Antioxidant defence in adrenocortical cells

Oxidative stress (OS) is involved in many human disease states including neurodegenerative diseases, cancer, stroke, diabetes and heart disease. We study patients with a rare disease called Familial Glucocorticoid Deficiency (FGD) in which the body fails to produce a glucocorticoid called cortisol. Patients with this disease do not have a mechanism to cope with stress. If their body becomes stressed, for example by illness, their blood sugar levels drop, they become liable to infections and they may die if untreated. ACTH, acting through its receptor, is the hormone that is produced in response to stress and it causes the cells of the adrenal gland to produce cortisol. We have previously found defects in three genes in this pathway that cause FGD. More recently we have discovered that defects in four genes usually associated with a cells defence against oxidative stress, can also cause the disease. Exactly how OS prevents cortisol secretion is not fully understood and we believe that other genes may also be involved. This project aims to discover the mechanism by which OS affects the cells of the adrenal to prevent them making cortisol. We also hope to find other genes in this pathway by studying the genetic make-up of FGD patients. If we can discover how the OS causes its effect then this might give us clues to the mechanism in other diseases like those listed above and it may then be possible to design drugs to reduce it.
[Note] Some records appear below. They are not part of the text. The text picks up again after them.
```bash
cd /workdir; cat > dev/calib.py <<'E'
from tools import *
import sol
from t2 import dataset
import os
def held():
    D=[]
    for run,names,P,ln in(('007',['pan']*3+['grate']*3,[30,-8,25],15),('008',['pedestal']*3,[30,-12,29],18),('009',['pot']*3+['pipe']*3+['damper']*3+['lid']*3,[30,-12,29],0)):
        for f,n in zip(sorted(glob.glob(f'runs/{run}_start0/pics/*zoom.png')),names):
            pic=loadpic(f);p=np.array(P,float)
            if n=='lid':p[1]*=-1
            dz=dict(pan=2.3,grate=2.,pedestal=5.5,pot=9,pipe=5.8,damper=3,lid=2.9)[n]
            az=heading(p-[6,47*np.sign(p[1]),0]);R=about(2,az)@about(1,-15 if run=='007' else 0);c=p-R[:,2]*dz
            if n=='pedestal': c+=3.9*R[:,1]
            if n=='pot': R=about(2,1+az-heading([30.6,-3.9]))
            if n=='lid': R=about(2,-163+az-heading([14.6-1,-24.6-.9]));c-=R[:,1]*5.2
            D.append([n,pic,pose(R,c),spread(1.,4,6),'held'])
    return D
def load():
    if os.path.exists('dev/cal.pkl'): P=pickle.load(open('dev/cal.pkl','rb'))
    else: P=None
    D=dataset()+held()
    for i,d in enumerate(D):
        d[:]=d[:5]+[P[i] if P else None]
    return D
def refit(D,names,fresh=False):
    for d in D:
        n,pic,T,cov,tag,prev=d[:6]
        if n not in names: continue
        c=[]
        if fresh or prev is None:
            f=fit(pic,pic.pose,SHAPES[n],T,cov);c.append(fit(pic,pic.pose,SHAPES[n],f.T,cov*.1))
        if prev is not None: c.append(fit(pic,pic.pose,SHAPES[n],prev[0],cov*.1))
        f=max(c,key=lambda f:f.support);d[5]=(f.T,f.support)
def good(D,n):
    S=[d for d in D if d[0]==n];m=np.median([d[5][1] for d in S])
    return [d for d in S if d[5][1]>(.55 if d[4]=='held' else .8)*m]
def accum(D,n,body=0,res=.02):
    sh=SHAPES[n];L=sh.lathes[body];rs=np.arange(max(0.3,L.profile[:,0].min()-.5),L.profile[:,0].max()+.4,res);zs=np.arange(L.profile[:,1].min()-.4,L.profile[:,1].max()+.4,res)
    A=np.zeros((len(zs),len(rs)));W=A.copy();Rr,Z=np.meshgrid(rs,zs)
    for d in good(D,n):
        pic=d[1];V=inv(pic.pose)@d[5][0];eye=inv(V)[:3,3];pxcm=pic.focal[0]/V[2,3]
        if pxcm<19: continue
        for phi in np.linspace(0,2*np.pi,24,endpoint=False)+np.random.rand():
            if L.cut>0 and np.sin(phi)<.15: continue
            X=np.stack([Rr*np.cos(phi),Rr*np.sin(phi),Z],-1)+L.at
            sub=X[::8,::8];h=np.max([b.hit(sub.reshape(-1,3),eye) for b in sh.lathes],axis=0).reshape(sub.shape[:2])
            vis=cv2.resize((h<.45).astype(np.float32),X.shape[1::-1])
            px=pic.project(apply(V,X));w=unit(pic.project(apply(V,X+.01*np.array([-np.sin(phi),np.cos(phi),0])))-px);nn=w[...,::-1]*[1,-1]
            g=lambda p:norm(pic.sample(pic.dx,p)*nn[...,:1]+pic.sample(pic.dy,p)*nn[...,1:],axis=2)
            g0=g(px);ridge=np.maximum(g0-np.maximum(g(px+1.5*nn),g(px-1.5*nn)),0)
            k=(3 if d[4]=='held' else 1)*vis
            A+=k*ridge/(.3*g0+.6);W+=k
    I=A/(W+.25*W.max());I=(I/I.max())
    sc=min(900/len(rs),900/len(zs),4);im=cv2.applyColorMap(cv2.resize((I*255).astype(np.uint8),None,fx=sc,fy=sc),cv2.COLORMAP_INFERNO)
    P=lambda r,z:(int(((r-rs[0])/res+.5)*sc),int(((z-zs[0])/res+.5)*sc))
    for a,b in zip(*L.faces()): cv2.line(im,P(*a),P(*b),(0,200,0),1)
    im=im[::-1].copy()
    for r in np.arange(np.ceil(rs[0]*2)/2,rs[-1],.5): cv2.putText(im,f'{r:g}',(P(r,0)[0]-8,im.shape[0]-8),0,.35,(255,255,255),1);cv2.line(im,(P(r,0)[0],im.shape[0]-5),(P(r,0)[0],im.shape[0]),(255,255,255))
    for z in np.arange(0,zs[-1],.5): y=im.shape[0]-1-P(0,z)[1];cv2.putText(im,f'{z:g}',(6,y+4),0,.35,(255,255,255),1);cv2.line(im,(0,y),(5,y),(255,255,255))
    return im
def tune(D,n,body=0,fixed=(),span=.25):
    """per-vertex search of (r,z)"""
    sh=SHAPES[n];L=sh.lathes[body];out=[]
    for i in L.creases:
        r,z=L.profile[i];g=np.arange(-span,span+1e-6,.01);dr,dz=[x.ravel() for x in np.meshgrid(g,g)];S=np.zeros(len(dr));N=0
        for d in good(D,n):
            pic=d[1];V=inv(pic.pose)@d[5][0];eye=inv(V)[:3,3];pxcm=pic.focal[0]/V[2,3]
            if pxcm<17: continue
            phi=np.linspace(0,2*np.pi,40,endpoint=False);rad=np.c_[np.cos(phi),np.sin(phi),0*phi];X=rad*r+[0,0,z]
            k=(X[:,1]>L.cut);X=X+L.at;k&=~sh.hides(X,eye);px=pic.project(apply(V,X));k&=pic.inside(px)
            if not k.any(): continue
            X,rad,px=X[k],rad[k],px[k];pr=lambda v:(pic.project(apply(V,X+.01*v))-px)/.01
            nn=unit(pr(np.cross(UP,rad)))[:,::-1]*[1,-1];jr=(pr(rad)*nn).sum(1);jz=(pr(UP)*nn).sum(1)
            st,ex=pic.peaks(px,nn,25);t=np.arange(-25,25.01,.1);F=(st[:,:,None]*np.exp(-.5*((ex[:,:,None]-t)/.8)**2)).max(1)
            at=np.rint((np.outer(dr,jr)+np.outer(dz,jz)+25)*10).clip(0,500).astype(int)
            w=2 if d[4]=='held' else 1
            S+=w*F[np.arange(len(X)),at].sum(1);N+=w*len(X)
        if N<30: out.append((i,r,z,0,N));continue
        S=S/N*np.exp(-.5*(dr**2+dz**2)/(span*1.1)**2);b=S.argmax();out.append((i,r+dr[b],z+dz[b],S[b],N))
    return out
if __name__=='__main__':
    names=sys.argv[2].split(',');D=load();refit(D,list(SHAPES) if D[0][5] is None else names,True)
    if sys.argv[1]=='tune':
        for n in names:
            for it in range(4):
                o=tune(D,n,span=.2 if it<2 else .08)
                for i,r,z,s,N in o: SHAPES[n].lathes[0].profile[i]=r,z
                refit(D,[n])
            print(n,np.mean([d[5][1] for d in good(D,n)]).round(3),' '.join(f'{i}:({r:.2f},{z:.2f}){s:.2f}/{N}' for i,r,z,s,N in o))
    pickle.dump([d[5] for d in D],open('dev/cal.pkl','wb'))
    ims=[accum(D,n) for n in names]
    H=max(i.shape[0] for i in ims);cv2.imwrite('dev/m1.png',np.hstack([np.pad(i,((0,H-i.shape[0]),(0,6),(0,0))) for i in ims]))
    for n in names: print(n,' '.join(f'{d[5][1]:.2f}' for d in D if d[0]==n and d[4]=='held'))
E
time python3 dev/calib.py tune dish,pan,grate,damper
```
Decades of research support the idea that oxidative stress (OS) initiates and promotes cardiovascular, neurologic, and immune-related conditions. OS may arise from an imbalance between the production of reactive oxygen species (ROS) and the detoxification of these species by antioxidant defence systems such as the glutathione and thioredoxin systems. At present, relatively little is known about the contribution of individual enzymes to the redox metabolism in different cell types. We have discovered mutations in four antioxidant (AO) genes in patients with Familial Glucocorticoid Deficiency (FGD) a disease of adrenal resistance to ACTH and loss of cortisol secretion. This suggests that the adrenal cortex may be exquisitely sensitive to ROS and AO defence of primary importance to this cell type. Failure of AO defence leads to increased ROS, decreased glutathione ratios, steroidogenic acute regulatory protein reduction and hence reduced steroidogenesis.
Our aims are;
A Delineation of a larger spectrum of anti-oxidant genes involved in the pathogenesis of FGD by whole exome sequencing of 100 affected individuals to identify novel mono- or (possibly) oligogenic variants.
B Assessment of the effect of knockdown of antioxidant genes in human adrenocortical cell lines (H295R and HAC15) on;
i) ROS levels, glutathione ratio, STAR mRNA and protein levels
ii) steroidogenic profiles
iii) altered AO gene expression
C To attempt to rescue the phenotype in knockdown cell lines
i) by pharmacological intervention
ii) by overexpression of another antioxidant system
Understanding the mechanisms by which OS causes adrenal cell dysfunction could have a much wider indirect impact. Such knowledge may be instructive in the wide range of more prevalent human disorders associated with OS (listed above). Utilising knockdown adrenal cell lines as models for OS and AO treatment as proposed here could give us insights into more effective treatments for these conditions.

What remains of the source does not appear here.